基金National Science Foundation of China(41230422)Special Funds for Public Welfare of China(GYHY 201206017)+3 种基金NCET ProgramNatural Science Foundation of Jiangsu Province of China(BK2004001)Project Funded by the Priority Academic Program Development of Jiangsu Higher Education Institutions(PAPD)Research Innovation Program for College Graduates of Jiangsu Province(CXZZ13_0499)
文摘By using 1958-2001 NOAA extended reconstructed sea surface temperature(SST) data, ERA40 reanalysis soil moisture data and precipitation data of 444 stations in China(east of 100°E), the possible relationships among South China Sea(SCS) SST anomaly(SSTA), soil moisture anomalies(SMA) and summer precipitation in eastern China as well as their possible physical processes are investigated. Results show that the SSTA of SCS bears an evidently negative correlation with spring soil moisture in the east part of Southwest China. More(less) precipitation happens in the Yangtze River basin and less(more) in the Southeast China in summer when the SSTA of SCS is higher(lower) than normal and the soil in the east part of Southwest China is dry(wet) in spring.

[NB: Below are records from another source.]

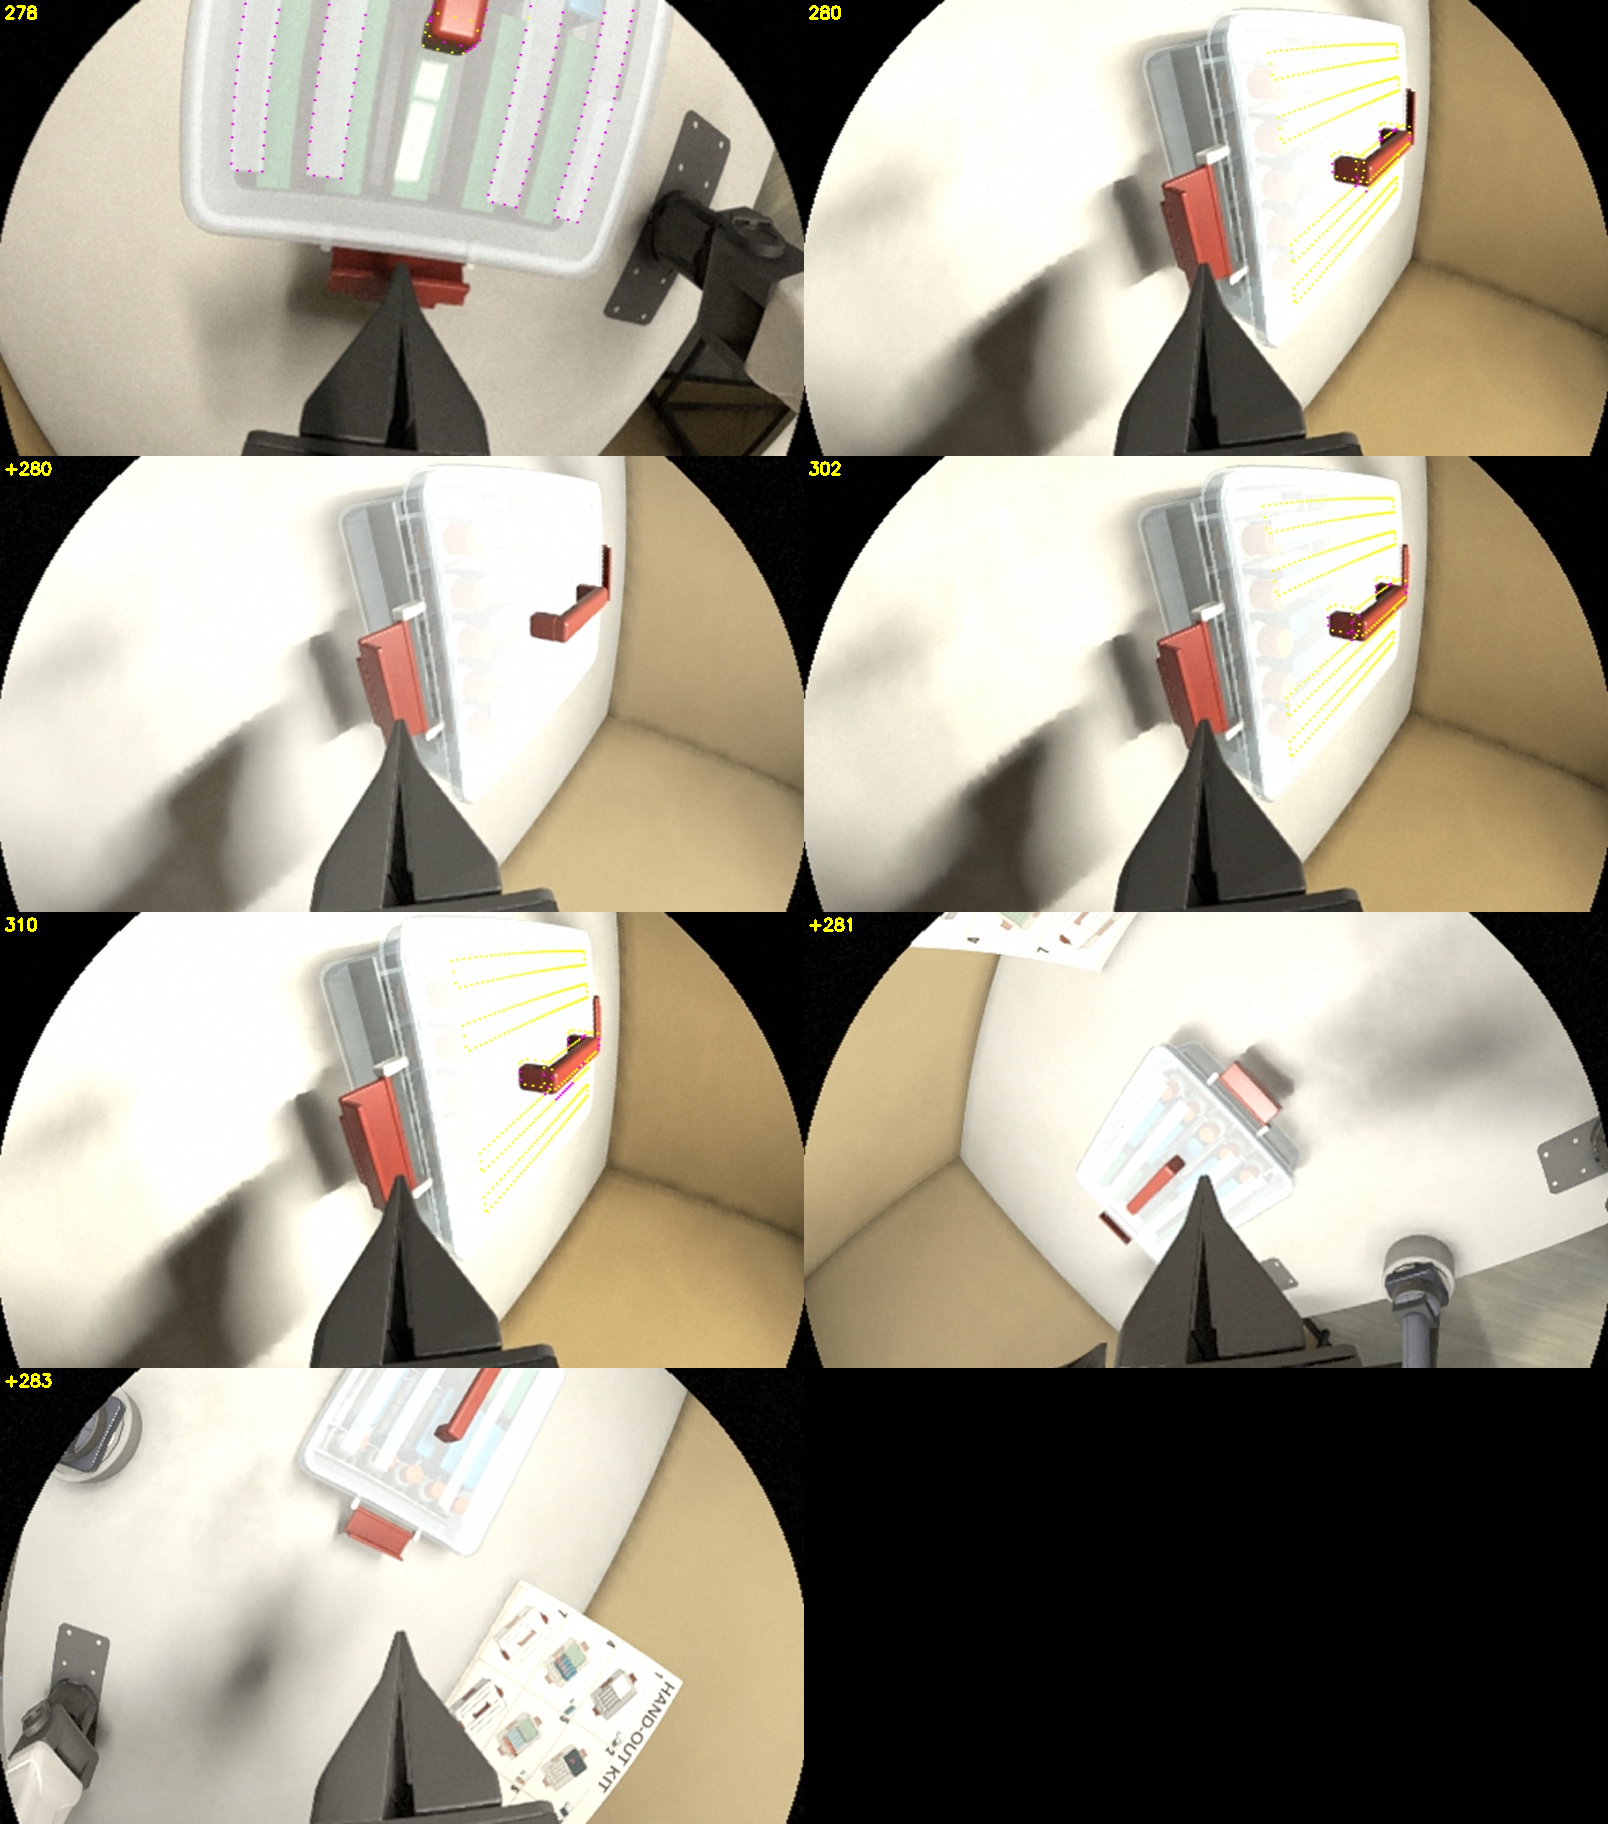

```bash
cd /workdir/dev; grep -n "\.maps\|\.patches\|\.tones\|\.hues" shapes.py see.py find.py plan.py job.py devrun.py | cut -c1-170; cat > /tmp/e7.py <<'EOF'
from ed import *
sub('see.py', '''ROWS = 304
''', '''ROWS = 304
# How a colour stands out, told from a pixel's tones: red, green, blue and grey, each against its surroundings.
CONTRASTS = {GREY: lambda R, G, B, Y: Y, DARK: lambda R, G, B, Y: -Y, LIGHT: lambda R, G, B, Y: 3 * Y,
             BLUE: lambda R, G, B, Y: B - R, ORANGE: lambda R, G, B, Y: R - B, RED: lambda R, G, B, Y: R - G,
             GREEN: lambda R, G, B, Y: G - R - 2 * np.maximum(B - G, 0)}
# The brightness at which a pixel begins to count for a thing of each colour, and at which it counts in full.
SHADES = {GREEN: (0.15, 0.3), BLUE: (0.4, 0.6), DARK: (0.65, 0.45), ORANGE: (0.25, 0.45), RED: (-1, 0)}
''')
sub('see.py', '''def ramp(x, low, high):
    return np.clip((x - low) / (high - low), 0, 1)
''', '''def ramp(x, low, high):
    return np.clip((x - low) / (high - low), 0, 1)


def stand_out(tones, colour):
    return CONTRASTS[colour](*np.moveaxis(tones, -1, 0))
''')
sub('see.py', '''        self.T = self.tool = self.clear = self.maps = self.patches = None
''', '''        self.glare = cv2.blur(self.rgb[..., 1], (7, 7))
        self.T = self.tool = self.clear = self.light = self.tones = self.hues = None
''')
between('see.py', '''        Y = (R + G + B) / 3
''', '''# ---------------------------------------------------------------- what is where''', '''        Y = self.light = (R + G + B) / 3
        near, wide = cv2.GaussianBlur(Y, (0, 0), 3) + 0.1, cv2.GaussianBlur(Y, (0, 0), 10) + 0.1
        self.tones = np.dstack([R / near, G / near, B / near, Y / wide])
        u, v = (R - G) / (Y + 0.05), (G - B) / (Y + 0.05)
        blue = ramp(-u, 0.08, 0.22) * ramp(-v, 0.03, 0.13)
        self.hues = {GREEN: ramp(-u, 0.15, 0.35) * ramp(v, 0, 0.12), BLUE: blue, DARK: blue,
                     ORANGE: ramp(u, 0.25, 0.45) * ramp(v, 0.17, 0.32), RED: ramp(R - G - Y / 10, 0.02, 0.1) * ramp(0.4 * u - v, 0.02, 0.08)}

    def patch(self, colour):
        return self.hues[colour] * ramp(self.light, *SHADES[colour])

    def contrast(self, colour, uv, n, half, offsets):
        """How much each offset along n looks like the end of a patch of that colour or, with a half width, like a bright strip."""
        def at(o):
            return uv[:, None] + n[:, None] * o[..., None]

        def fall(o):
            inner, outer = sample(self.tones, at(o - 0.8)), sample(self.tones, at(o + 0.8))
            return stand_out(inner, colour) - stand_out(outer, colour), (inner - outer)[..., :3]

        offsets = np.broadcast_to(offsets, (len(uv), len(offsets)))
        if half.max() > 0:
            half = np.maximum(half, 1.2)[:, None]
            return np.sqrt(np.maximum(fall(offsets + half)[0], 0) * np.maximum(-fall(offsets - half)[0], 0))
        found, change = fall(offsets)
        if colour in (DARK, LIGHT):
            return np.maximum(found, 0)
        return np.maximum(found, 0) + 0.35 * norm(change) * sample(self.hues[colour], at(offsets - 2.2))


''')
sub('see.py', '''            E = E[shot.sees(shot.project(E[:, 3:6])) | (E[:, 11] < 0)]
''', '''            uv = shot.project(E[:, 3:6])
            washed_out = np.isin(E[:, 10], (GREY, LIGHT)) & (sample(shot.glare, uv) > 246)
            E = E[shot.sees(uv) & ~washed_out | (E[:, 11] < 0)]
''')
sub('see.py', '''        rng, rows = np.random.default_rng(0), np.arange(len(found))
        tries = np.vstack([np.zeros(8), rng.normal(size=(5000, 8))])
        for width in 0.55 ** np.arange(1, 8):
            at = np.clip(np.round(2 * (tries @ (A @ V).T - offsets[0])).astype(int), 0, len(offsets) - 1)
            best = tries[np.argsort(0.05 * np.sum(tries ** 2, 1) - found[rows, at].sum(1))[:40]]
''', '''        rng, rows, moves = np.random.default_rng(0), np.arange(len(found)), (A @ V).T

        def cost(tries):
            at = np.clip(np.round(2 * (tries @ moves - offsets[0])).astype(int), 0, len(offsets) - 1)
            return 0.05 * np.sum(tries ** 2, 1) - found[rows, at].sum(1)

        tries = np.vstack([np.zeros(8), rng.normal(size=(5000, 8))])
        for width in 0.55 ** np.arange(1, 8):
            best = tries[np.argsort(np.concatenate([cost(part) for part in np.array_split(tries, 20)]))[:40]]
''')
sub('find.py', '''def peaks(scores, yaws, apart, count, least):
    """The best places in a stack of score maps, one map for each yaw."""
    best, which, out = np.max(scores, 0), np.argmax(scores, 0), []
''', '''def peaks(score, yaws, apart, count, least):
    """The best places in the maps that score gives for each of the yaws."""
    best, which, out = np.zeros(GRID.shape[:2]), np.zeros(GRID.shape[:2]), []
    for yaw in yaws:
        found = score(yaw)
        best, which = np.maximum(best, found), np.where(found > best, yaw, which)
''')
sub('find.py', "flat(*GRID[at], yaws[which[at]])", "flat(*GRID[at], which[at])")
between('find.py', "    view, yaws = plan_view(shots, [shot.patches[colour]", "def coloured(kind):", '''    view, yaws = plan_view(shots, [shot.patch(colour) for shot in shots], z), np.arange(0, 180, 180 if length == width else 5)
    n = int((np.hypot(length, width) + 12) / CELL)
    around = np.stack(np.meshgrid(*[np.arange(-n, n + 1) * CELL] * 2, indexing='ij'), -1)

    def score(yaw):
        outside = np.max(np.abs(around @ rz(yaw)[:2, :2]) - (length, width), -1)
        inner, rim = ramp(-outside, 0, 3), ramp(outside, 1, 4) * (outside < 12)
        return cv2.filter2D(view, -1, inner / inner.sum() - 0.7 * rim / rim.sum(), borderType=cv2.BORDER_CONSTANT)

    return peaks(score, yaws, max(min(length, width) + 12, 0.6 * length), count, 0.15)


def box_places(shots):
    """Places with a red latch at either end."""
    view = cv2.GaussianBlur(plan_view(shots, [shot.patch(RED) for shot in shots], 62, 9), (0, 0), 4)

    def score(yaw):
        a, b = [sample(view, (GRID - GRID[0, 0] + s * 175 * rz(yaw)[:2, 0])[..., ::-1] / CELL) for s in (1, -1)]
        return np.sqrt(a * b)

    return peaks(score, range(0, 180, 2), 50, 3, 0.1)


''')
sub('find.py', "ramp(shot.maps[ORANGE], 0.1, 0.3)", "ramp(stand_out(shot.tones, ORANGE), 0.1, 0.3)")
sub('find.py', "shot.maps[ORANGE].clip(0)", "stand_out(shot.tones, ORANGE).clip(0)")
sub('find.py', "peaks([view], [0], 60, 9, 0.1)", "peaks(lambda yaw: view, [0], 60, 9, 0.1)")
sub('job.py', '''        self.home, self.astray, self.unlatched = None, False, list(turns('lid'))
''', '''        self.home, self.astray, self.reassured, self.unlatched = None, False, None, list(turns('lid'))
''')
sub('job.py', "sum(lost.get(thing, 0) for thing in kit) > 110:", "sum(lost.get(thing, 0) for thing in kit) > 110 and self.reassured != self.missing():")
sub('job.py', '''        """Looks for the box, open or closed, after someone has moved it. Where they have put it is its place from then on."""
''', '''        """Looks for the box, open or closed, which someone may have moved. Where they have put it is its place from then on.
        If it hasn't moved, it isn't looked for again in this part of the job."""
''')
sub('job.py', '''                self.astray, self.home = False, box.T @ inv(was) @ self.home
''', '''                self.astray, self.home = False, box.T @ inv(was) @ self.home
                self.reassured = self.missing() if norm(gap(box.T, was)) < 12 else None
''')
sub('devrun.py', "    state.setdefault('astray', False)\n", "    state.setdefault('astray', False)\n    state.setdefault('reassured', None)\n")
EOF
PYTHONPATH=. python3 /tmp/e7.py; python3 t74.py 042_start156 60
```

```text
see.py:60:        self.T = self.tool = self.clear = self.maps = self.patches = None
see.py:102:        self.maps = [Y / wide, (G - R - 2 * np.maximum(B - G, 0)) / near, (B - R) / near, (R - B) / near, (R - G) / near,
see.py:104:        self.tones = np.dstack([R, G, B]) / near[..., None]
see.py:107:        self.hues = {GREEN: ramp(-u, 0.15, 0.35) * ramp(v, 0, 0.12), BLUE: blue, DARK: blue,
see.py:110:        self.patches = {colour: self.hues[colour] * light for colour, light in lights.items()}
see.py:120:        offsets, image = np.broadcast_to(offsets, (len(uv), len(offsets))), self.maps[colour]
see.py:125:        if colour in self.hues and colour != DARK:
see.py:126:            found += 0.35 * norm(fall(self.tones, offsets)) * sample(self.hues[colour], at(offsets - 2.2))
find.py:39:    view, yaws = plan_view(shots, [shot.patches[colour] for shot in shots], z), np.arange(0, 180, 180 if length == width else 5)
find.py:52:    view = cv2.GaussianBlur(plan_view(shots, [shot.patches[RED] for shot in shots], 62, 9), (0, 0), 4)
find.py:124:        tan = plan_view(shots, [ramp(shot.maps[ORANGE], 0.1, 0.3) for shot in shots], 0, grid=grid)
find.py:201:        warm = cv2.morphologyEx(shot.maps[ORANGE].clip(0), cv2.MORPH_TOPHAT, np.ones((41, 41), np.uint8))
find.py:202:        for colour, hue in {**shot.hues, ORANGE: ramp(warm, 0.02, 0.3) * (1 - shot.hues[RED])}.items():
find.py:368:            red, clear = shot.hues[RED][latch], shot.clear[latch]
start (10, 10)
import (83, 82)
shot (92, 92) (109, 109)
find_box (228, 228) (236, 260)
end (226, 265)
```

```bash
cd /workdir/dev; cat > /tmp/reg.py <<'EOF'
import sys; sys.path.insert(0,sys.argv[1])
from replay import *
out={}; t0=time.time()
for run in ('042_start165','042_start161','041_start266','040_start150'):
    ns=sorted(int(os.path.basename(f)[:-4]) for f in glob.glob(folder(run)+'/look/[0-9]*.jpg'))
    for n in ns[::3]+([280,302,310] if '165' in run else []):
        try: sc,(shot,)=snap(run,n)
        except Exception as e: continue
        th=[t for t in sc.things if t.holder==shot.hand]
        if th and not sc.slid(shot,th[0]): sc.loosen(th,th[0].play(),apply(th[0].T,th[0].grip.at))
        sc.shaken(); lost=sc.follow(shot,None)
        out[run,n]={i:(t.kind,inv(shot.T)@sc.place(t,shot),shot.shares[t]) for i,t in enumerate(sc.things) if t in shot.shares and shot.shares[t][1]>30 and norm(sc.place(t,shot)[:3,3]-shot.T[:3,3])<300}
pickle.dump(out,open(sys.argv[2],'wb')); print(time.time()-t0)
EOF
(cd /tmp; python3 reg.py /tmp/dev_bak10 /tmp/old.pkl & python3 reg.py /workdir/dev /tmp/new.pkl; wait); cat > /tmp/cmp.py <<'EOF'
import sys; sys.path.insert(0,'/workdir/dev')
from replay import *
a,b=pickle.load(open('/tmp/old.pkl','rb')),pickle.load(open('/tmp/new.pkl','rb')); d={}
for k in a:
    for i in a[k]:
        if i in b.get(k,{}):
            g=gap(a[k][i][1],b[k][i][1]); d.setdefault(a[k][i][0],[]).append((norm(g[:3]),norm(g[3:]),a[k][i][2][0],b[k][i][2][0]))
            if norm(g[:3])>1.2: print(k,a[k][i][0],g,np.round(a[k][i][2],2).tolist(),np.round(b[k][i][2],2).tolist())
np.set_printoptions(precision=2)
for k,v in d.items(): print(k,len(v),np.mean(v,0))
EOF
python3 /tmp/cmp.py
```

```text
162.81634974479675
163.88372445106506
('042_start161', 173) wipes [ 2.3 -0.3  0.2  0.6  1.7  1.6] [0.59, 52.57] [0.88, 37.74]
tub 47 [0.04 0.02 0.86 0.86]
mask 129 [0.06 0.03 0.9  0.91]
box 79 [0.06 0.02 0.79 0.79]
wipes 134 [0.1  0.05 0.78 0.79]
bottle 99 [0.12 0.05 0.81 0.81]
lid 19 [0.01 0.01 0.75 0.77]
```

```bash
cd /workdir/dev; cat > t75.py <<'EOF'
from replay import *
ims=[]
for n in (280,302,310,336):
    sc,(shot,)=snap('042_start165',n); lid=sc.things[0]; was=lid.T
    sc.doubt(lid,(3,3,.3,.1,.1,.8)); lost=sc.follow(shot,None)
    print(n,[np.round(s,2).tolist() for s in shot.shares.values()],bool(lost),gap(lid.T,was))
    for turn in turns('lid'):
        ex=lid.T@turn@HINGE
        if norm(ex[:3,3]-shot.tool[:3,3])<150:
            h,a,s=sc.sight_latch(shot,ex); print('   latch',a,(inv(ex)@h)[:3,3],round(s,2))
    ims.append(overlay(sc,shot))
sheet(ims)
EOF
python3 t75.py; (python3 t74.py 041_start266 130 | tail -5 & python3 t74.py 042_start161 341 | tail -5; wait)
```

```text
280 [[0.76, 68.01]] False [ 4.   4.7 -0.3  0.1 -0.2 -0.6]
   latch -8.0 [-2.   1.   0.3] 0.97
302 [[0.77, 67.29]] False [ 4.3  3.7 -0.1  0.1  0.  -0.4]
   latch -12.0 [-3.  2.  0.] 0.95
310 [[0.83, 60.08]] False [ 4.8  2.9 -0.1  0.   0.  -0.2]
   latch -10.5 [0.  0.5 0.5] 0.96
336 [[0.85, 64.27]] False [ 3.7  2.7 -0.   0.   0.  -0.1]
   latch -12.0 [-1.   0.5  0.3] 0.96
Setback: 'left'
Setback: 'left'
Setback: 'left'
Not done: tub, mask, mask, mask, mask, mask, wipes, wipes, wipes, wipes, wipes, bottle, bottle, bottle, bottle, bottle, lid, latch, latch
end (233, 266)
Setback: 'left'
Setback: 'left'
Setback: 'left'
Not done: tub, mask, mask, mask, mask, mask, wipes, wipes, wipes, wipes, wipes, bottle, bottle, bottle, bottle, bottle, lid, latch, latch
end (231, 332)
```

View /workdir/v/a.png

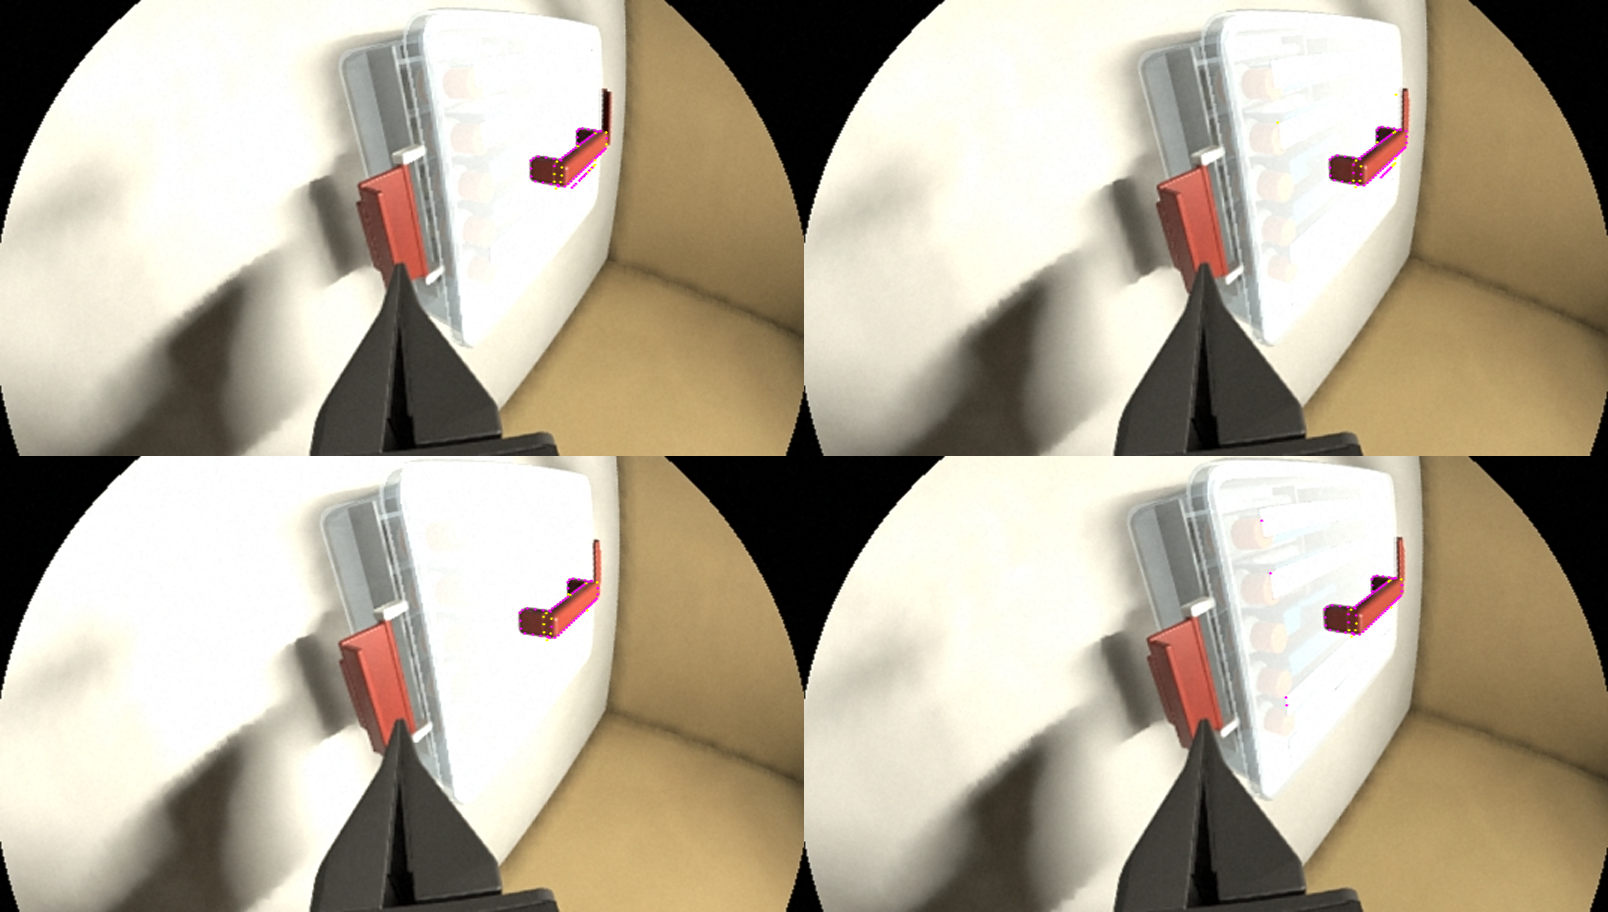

Further analysis shows that when the SSTA of SCS is high(low), the southwesterly wind at low level is weak(strong), decreasing(increasing) the water vapor transport in South China, resulting in reduced(increased) spring precipitation in the east part of Southwest China and more(less) soil moisture in spring. Through the evaporation feedback mechanism, the dry(wet) soil makes the surface temperature higher(lower) in summer, causing the westward extension(eastward retreat) of the West Pacific Subtropical High, eventually leading to the summer precipitation anomalies.